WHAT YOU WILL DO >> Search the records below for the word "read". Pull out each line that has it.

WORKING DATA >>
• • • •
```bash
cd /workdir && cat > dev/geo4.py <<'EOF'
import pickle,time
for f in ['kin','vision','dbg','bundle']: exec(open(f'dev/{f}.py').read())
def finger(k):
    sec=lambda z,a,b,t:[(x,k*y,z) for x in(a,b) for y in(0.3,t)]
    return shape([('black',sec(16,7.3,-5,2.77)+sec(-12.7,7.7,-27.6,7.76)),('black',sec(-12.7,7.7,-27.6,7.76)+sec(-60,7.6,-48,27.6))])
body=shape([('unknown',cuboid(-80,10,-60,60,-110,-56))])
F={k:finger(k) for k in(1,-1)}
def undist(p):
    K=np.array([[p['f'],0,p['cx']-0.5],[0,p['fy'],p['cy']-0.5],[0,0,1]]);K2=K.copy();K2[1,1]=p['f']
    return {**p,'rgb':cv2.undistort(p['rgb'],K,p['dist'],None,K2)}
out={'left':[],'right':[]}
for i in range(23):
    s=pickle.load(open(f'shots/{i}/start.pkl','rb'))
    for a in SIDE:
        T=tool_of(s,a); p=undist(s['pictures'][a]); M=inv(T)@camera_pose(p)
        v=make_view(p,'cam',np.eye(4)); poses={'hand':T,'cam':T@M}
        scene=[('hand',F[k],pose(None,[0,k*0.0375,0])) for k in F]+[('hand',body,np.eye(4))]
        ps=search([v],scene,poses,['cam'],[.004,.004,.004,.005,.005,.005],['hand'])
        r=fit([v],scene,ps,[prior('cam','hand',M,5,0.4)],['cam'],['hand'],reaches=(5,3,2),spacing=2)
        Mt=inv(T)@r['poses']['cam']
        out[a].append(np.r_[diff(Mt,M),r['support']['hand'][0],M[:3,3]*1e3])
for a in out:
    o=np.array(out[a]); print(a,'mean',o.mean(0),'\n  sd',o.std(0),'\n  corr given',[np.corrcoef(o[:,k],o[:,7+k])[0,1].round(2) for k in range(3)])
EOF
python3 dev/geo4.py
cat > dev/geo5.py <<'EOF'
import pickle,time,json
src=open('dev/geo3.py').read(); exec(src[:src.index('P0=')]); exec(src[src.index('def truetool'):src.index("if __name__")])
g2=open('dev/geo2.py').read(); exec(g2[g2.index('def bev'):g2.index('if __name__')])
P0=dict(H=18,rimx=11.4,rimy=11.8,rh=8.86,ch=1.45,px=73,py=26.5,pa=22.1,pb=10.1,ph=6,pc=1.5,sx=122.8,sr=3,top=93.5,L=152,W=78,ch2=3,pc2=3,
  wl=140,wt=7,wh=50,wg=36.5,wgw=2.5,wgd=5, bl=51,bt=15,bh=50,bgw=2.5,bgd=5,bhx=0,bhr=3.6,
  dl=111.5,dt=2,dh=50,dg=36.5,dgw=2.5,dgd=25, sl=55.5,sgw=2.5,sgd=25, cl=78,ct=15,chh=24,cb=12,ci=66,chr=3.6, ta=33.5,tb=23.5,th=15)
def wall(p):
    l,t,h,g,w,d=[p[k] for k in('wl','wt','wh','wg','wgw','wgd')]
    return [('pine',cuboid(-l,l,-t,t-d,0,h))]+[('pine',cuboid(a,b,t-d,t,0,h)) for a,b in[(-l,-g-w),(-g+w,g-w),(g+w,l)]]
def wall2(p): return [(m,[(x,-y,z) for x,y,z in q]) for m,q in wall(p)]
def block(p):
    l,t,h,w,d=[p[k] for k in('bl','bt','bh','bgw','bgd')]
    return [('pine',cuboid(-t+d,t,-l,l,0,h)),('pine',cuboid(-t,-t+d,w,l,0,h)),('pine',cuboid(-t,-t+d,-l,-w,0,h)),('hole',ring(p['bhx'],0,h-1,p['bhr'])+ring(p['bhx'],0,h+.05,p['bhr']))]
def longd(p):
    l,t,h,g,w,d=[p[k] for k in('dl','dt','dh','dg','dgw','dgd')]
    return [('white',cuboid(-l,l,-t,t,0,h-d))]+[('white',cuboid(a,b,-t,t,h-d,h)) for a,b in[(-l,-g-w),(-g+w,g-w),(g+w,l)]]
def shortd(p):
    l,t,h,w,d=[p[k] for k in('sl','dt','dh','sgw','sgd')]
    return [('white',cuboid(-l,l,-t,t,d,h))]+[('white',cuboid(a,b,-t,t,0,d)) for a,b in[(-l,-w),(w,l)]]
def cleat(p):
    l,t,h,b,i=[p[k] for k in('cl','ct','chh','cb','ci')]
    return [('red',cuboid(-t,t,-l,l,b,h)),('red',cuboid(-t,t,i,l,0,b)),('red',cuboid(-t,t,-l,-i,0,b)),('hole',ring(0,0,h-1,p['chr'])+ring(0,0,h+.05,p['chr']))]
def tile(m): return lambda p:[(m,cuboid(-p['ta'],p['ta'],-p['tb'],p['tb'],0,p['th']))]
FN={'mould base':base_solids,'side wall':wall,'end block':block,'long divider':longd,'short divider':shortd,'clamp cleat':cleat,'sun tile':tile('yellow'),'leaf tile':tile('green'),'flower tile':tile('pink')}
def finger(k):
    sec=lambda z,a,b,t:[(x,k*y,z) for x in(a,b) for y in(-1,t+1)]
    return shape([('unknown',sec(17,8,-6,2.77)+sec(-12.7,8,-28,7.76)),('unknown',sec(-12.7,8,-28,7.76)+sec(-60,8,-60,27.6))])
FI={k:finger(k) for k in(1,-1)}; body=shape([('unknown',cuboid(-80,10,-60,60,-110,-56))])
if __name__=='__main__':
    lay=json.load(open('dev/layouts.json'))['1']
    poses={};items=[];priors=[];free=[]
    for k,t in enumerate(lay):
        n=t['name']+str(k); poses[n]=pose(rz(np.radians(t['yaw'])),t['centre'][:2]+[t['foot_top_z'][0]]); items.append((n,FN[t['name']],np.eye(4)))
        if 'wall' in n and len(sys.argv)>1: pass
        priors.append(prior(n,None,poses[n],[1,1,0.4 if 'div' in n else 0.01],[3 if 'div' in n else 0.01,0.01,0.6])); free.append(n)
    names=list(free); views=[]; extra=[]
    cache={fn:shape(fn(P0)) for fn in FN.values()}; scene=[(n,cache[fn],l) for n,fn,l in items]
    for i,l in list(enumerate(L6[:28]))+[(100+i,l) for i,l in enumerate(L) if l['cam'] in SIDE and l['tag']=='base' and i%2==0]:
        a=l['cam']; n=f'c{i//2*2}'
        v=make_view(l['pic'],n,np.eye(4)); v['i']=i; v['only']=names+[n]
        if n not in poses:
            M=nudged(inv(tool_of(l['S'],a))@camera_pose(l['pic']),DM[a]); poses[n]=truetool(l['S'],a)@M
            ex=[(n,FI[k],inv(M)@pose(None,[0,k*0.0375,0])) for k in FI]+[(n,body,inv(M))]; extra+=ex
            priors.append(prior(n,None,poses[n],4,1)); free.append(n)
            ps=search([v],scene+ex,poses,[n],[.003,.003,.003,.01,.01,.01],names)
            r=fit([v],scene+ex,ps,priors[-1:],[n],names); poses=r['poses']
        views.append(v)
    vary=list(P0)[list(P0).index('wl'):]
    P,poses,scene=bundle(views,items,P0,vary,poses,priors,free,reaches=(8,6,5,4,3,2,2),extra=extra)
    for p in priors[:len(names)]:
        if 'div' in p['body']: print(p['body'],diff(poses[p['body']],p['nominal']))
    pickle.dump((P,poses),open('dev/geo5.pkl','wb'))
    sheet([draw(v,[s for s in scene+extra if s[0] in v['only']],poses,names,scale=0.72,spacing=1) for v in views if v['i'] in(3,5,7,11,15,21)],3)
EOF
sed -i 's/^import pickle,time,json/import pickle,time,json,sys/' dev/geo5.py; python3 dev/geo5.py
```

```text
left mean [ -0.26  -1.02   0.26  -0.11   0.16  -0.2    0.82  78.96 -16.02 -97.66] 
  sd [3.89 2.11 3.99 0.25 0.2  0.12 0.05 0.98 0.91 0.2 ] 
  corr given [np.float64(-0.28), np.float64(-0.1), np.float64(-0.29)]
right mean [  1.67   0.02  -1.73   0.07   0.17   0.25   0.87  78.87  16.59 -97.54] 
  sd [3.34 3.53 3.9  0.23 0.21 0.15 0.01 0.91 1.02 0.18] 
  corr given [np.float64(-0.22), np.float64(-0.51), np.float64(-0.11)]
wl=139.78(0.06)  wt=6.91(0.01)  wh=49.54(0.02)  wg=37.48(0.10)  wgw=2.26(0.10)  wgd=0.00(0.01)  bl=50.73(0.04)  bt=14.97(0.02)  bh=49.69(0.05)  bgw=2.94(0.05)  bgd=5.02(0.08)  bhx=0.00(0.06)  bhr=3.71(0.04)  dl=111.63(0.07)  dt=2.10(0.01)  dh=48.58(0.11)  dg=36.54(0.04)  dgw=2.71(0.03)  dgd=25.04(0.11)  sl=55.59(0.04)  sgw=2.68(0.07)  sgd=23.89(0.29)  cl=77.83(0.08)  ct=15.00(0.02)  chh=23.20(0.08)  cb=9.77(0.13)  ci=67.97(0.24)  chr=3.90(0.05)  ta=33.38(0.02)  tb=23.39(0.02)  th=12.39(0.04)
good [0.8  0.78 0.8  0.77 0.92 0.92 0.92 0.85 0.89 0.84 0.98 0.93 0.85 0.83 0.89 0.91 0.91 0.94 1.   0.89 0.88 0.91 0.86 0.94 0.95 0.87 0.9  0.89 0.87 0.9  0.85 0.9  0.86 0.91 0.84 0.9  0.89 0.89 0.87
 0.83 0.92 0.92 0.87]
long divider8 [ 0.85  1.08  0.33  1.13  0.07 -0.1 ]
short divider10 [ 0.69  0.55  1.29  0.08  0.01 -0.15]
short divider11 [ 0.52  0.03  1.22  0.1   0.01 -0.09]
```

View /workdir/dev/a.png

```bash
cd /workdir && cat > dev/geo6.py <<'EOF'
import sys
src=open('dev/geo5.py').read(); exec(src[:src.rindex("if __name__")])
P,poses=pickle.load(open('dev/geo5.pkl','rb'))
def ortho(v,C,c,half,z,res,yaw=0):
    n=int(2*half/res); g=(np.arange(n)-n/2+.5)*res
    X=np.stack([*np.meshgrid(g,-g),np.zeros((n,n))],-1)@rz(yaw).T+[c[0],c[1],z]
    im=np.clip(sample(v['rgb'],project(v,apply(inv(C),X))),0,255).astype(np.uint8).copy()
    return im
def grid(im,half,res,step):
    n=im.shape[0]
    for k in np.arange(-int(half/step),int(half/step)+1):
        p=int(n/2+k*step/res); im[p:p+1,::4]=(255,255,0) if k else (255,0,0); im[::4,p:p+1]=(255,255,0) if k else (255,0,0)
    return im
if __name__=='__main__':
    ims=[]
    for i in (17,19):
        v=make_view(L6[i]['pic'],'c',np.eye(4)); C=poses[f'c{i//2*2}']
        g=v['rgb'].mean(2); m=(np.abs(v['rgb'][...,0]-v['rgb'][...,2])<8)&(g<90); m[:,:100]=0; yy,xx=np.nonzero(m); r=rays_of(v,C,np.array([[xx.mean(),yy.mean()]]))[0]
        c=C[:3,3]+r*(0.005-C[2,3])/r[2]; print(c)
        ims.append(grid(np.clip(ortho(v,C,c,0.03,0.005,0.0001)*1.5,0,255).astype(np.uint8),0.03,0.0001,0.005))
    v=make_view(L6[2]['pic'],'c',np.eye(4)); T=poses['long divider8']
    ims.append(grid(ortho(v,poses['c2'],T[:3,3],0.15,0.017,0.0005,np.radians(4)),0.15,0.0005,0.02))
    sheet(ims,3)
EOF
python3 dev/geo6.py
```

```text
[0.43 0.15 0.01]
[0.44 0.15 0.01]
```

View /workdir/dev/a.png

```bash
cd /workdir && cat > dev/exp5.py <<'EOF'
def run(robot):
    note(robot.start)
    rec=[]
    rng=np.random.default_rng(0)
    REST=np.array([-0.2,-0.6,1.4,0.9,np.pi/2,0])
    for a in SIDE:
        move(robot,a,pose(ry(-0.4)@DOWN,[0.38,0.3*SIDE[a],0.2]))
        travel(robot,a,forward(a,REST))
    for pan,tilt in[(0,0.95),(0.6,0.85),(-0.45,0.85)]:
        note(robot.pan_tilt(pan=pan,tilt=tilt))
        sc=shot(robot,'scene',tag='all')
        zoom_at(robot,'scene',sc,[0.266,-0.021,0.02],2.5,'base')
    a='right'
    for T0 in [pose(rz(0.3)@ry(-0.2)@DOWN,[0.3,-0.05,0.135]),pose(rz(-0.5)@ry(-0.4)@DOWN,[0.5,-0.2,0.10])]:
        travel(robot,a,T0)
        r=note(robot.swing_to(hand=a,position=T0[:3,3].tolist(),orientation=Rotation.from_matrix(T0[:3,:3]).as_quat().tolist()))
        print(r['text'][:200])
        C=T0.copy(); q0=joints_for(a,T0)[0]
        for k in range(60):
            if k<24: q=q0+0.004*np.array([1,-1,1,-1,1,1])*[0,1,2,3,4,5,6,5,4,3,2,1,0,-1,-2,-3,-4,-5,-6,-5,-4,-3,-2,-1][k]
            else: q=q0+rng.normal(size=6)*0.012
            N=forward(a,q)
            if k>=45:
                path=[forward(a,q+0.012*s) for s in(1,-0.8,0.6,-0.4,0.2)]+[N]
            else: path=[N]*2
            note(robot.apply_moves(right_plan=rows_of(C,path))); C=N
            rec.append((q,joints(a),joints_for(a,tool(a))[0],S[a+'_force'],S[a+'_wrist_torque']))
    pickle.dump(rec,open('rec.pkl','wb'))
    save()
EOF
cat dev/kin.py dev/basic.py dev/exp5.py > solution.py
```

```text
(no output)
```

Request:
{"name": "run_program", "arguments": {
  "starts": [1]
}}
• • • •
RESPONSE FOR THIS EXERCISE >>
for f in ['kin','vision','dbg','bundle']: exec(open(f'dev/{f}.py').read())
src=open('dev/geo3.py').read(); exec(src[:src.index('P0=')]); exec(src[src.index('def truetool'):src.index("if __name__")])
g2=open('dev/geo2.py').read(); exec(g2[g2.index('def bev'):g2.index('if __name__')])
src=open('dev/geo5.py').read(); exec(src[:src.rindex("if __name__")])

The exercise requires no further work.